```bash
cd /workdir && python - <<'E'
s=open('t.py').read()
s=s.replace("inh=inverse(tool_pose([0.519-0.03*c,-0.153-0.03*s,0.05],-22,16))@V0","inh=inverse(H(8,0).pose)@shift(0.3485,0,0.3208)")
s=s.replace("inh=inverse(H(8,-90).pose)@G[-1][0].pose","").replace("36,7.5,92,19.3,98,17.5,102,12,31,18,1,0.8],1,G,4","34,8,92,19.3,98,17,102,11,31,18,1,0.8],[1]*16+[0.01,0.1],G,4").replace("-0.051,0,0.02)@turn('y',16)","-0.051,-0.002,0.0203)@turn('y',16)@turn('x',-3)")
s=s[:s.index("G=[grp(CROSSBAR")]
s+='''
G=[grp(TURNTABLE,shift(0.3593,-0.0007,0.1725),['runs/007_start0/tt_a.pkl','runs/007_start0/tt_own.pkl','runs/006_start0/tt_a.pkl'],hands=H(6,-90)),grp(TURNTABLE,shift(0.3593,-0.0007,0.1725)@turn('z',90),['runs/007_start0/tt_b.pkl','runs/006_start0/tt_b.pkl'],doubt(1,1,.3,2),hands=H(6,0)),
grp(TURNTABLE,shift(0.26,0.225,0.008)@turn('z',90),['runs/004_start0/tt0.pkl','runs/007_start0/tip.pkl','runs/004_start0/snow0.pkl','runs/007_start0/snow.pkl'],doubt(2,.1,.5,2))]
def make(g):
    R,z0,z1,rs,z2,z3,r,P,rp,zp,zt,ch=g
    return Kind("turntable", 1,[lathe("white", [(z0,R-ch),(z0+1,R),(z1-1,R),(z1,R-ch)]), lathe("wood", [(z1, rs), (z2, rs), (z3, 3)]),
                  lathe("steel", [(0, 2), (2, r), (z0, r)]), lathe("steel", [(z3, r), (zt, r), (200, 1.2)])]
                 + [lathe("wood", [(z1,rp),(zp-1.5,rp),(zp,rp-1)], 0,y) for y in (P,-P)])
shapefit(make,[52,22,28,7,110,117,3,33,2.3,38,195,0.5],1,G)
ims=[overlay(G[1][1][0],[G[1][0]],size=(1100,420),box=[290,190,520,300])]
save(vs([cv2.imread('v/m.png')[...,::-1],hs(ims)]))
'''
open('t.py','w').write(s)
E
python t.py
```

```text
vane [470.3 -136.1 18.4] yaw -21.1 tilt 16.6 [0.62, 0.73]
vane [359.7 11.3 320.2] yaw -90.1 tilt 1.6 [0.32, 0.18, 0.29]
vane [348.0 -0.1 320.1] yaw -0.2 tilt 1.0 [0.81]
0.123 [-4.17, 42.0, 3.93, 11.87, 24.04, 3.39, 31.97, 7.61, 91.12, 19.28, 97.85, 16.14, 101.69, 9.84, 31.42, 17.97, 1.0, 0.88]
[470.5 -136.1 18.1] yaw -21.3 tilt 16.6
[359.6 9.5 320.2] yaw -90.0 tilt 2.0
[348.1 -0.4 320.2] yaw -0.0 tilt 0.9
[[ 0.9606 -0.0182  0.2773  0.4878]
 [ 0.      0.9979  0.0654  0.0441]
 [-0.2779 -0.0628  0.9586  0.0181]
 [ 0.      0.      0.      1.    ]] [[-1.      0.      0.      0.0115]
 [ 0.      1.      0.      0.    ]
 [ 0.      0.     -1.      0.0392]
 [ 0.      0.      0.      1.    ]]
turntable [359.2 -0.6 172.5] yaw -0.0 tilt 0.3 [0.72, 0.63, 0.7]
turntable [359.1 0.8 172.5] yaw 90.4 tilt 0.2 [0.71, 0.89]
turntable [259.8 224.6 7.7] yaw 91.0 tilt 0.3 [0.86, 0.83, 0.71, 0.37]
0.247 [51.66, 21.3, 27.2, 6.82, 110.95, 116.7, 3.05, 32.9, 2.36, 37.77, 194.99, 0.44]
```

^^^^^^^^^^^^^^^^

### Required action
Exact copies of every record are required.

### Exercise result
```bash
cd /workdir && python - <<'E'
s=open('t.py').read()
s=s.replace("inh=inverse(tool_pose([0.519-0.03*c,-0.153-0.03*s,0.05],-22,16))@V0","inh=inverse(H(8,0).pose)@shift(0.3485,0,0.3208)")
s=s.replace("inh=inverse(H(8,-90).pose)@G[-1][0].pose","").replace("36,7.5,92,19.3,98,17.5,102,12,31,18,1,0.8],1,G,4","34,8,92,19.3,98,17,102,11,31,18,1,0.8],[1]*16+[0.01,0.1],G,4").replace("-0.051,0,0.02)@turn('y',16)","-0.051,-0.002,0.0203)@turn('y',16)@turn('x',-3)")
s=s[:s.index("G=[grp(CROSSBAR")]
s+='''
G=[grp(TURNTABLE,shift(0.3593,-0.0007,0.1725),['runs/007_start0/tt_a.pkl','runs/007_start0/tt_own.pkl','runs/006_start0/tt_a.pkl'],hands=H(6,-90)),grp(TURNTABLE,shift(0.3593,-0.0007,0.1725)@turn('z',90),['runs/007_start0/tt_b.pkl','runs/006_start0/tt_b.pkl'],doubt(1,1,.3,2),hands=H(6,0)),
grp(TURNTABLE,shift(0.26,0.225,0.008)@turn('z',90),['runs/004_start0/tt0.pkl','runs/007_start0/tip.pkl','runs/004_start0/snow0.pkl','runs/007_start0/snow.pkl'],doubt(2,.1,.5,2))]
def make(g):
    R,z0,z1,rs,z2,z3,r,P,rp,zp,zt,ch=g
    return Kind("turntable", 1,[lathe("white", [(z0,R-ch),(z0+1,R),(z1-1,R),(z1,R-ch)]), lathe("wood", [(z1, rs), (z2, rs), (z3, 3)]),
                  lathe("steel", [(0, 2), (2, r), (z0, r)]), lathe("steel", [(z3, r), (zt, r), (200, 1.2)])]
                 + [lathe("wood", [(z1,rp),(zp-1.5,rp),(zp,rp-1)], 0,y) for y in (P,-P)])
shapefit(make,[52,22,28,7,110,117,3,33,2.3,38,195,0.5],1,G)
ims=[overlay(G[1][1][0],[G[1][0]],size=(1100,420),box=[290,190,520,300])]
save(vs([cv2.imread('v/m.png')[...,::-1],hs(ims)]))
'''
open('t.py','w').write(s)
E
python t.py
```

```text
vane [470.3 -136.1 18.4] yaw -21.1 tilt 16.6 [0.62, 0.73]
vane [359.7 11.3 320.2] yaw -90.1 tilt 1.6 [0.32, 0.18, 0.29]
vane [348.0 -0.1 320.1] yaw -0.2 tilt 1.0 [0.81]
0.123 [-4.17, 42.0, 3.93, 11.87, 24.04, 3.39, 31.97, 7.61, 91.12, 19.28, 97.85, 16.14, 101.69, 9.84, 31.42, 17.97, 1.0, 0.88]
[470.5 -136.1 18.1] yaw -21.3 tilt 16.6
[359.6 9.5 320.2] yaw -90.0 tilt 2.0
[348.1 -0.4 320.2] yaw -0.0 tilt 0.9
[[ 0.9606 -0.0182  0.2773  0.4878]
 [ 0.      0.9979  0.0654  0.0441]
 [-0.2779 -0.0628  0.9586  0.0181]
 [ 0.      0.      0.      1.    ]] [[-1.      0.      0.      0.0115]
 [ 0.      1.      0.      0.    ]
 [ 0.      0.     -1.      0.0392]
 [ 0.      0.      0.      1.    ]]
turntable [359.2 -0.6 172.5] yaw -0.0 tilt 0.3 [0.72, 0.63, 0.7]
turntable [359.1 0.8 172.5] yaw 90.4 tilt 0.2 [0.71, 0.89]
turntable [259.8 224.6 7.7] yaw 91.0 tilt 0.3 [0.86, 0.83, 0.71, 0.37]
0.247 [51.66, 21.3, 27.2, 6.82, 110.95, 116.7, 3.05, 32.9, 2.36, 37.77, 194.99, 0.44]
```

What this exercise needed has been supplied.